FEDERAZIONE ITALIANA GINGHISTI AVVELENATI

ASSOCIATION OF GINGO'S PLAYERS

FEDERAZION INTERNATIONALE DU GINGHISM

COMITATO ORGANIZZATIVO DIRETTIVO DELLE ATTIVITÀ LUDICHE

CINICO'S TEAM

MECOZZI'S GROUP

 

PRESENTANO IN DATA 8 OTTOBRE 1989 IL PROGETTO DEFINITIVO DI REGOLAMENTO DEL GIOCO DEL GINGO

 

L'UFFICIO CENTRALE PER LA SICUREZZA E LA PUREZZA DEL GIOCO DEL GINGO IN DATA 8 OTTOBRE 1989 APPROVA E PROMULGA IL REGOLAMENTO DEL GIOCO DEL GINGO.

 

REGOLAMENTO

 

1. SVOLGIMENTO DEL GIOCO: una partita di gingo si disputa tra cinque giocatori, secondo le regole generali del gioco della briscola e con le seguenti particolarità:

a) si procede innanzitutto all'asta, ovvero a dichiarare il punteggio che si vuole realizzare. Si aggiudica l'asta chi dichiara il punteggio più alto.

b) il vincitore dell'asta, detto chiamante, decide il seme di briscola e chiama la briscola più alta tra quelle che non sono in suo possesso.

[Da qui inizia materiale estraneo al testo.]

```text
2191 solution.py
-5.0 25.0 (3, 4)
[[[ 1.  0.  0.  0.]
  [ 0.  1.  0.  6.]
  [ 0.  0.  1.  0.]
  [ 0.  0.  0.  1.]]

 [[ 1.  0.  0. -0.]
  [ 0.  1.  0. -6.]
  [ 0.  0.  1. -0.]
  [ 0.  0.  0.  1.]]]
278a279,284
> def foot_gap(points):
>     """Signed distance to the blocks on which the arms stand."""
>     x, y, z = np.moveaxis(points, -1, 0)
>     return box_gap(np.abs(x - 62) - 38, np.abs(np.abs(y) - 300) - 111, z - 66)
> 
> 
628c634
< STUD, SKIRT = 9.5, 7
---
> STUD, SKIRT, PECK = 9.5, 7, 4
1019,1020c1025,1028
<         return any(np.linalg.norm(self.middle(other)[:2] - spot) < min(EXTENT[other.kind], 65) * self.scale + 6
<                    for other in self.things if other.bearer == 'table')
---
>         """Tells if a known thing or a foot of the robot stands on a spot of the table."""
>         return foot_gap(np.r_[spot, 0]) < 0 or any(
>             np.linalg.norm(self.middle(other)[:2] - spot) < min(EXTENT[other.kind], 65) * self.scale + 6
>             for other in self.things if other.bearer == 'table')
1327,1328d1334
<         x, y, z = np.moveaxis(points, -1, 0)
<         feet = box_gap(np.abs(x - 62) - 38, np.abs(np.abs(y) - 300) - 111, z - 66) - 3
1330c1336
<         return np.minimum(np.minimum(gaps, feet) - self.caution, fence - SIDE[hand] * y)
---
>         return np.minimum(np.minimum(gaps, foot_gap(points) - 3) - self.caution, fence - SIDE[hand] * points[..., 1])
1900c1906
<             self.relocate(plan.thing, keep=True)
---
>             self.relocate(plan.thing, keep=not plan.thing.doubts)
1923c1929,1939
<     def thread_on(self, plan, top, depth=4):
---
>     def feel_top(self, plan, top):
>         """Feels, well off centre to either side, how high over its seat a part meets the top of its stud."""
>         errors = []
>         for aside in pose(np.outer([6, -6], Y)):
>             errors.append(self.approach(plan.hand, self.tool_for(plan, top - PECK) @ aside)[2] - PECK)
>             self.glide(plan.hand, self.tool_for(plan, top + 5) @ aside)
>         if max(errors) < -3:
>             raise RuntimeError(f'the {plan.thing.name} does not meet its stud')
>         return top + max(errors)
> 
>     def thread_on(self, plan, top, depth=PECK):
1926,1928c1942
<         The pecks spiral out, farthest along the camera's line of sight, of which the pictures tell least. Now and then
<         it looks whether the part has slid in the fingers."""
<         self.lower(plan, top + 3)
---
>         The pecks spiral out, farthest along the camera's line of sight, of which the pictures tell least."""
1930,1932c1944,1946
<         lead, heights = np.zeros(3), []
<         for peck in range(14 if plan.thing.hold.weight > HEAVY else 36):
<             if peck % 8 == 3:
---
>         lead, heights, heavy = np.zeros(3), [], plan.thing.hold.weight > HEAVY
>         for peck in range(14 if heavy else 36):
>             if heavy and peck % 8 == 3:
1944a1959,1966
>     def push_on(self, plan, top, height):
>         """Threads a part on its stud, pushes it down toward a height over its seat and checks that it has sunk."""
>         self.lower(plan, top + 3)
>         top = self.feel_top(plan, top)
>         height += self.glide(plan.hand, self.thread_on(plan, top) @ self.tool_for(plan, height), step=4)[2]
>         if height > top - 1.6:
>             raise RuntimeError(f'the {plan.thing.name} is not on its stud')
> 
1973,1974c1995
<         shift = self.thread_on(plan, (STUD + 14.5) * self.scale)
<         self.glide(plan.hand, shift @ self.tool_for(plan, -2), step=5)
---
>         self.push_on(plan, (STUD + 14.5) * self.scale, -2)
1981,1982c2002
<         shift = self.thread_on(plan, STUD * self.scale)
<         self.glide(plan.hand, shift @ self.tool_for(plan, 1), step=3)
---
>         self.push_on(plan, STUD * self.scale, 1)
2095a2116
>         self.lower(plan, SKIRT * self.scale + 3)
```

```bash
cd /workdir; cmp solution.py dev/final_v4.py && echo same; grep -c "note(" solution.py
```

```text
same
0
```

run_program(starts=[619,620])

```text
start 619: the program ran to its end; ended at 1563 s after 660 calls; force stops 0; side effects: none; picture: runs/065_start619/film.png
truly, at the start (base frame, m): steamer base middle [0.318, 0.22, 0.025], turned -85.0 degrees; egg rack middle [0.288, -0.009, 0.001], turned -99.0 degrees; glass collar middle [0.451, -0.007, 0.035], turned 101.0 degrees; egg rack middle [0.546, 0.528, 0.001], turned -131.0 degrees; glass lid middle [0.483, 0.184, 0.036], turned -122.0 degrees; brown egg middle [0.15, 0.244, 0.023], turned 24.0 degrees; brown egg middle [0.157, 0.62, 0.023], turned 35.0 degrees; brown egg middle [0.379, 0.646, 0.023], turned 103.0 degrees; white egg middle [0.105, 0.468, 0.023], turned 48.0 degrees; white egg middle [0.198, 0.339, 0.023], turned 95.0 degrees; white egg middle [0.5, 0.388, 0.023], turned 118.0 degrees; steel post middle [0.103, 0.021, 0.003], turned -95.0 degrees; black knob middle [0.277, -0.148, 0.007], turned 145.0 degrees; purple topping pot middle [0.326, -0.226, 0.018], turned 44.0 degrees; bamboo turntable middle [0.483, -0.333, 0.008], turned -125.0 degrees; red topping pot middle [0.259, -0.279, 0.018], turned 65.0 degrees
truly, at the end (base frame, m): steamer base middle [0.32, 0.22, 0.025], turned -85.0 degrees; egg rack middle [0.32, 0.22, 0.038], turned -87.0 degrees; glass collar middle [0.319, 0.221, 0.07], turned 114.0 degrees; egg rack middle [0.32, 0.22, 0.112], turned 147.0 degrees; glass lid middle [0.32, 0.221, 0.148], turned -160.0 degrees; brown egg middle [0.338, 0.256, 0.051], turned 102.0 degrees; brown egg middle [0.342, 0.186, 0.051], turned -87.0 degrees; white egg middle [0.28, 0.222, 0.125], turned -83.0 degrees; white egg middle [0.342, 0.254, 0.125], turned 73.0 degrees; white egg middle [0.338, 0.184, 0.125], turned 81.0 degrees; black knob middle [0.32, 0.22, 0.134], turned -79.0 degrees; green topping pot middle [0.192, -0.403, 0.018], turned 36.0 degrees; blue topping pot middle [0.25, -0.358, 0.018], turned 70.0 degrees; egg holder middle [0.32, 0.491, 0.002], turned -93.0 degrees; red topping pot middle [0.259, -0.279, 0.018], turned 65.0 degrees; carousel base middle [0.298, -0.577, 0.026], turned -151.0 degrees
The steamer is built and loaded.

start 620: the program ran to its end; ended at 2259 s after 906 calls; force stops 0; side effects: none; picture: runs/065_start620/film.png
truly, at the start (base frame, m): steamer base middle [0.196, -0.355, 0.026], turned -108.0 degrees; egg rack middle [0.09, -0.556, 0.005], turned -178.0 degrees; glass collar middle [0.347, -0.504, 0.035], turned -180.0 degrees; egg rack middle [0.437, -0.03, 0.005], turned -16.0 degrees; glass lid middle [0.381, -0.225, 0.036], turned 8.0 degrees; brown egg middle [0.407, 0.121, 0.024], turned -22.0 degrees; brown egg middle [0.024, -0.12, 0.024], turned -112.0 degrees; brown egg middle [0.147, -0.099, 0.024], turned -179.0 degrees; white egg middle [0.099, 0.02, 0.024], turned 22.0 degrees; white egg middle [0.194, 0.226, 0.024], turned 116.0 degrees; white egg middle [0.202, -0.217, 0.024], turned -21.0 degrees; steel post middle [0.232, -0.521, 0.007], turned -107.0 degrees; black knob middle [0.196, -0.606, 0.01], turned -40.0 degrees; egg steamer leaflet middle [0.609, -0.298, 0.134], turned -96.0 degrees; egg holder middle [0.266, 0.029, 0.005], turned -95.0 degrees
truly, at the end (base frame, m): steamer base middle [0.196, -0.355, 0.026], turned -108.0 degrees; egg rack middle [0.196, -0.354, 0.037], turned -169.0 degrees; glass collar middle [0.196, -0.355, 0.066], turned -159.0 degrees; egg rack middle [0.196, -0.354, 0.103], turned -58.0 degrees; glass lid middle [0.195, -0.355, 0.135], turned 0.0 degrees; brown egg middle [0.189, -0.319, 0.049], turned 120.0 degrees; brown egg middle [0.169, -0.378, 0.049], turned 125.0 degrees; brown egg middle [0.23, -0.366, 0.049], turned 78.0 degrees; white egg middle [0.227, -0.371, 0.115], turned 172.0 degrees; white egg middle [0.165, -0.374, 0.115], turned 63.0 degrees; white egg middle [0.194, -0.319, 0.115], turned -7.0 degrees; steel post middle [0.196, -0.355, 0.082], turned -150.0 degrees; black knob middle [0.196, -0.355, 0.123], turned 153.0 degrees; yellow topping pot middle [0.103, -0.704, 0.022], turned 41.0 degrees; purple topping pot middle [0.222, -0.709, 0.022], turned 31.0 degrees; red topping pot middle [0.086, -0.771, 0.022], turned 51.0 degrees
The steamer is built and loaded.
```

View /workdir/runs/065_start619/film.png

Chi possiede tale briscola è detto chiamato ed è il compagno di gioco del chiamante, ma non può dichiararsi apertamente.

c) scopo del chiamante e del chiamato è quello di realizzare i punti dichiarati nell'asta per aggiudicarsi la partita.

d) il chiamato può apertamente dichiararsi compagno del chiamante solo dopo aver calato la briscola inizialmente chiesta dal chiamante.

 

2. PUNTEGGIO: se la coppia chiamante e compagno raggiunge il punteggio chiamato nell'asta si aggiudica la partita ed ognuno dei due giocatori si vede attribuito in classifica il numero di punti dichiarati all'inizio. Se la coppia non raggiunge il punteggio previsto ai due giocatori verranno tolti i punti di differenza tra quelli fatti e quelli che avrebbero dovuto fare, mentre ad ognuno degli altri giocatori verranno attribuiti i punti che sono riusciti complessivamente ad ottenere. Si aggiudica l'incontro chi al termine del tempo previsto ha il punteggio più alto.

Se colui che si aggiudica l'asta si chiama e vince la partita ottiene un punteggio doppio rispetto a quello dichiarato.

 

3) DURATA: gli incontri ufficiali vengono disputati al limite delle due ore, per esibizioni o amichevoli si può stabilire una durata diversa. Durante la partita è fatto assoluto divieto di controllare il tempo. L'avviso dello scadere del tempo è dato dalla suoneria di un orologio preventivamente caricato e nascosto alla vista dei giocatori. Non si recupera il tempo perduto.

 

4) OPERAZIONI PRELIMINARI DI GIOCO:

a) i posti vengono assegnati partendo dal giocatore che pescando nel mazzo la carta più alta si aggiudica il diritto di scelta; seguono a scalare gli altri.

b) l'asta non ha limite minimo ed è aggiudicata dopo il terzo colpo del banditore.

c) il mazzo scorre in senso antiorario. Il gioco in senso antiorario a partire dal chiamante.

d) il verbale di gioco deve indicare i giocatori, il punteggio per mano, il chiamante mano per mano ed il chiamato, l'entità della chiamata, l'esito di ogni singola chiamata, più altre notazioni che si ritengono opportune.

 

5) CHIUSURA DEL GIOCO: la partita termina allo scadere del tempo stabilito. Se il termine scade durante lo svolgimento di una mano questa viene computata nel punteggio. La mano è considerata in corso se vi è stata l'aggiudicazione dell'asta.

 

6) CHIAMATA PRODITORIA: è fatto divieto assoluto di chiamare proditoriamente un compagno. È proibita la chiamata quando con artifizi o raggiri atti a sorprendere o ingannare l'altrui buona fede si induce in errore il compagno al solo scopo di creare confusione nel gioco arrecando un danno allo stesso.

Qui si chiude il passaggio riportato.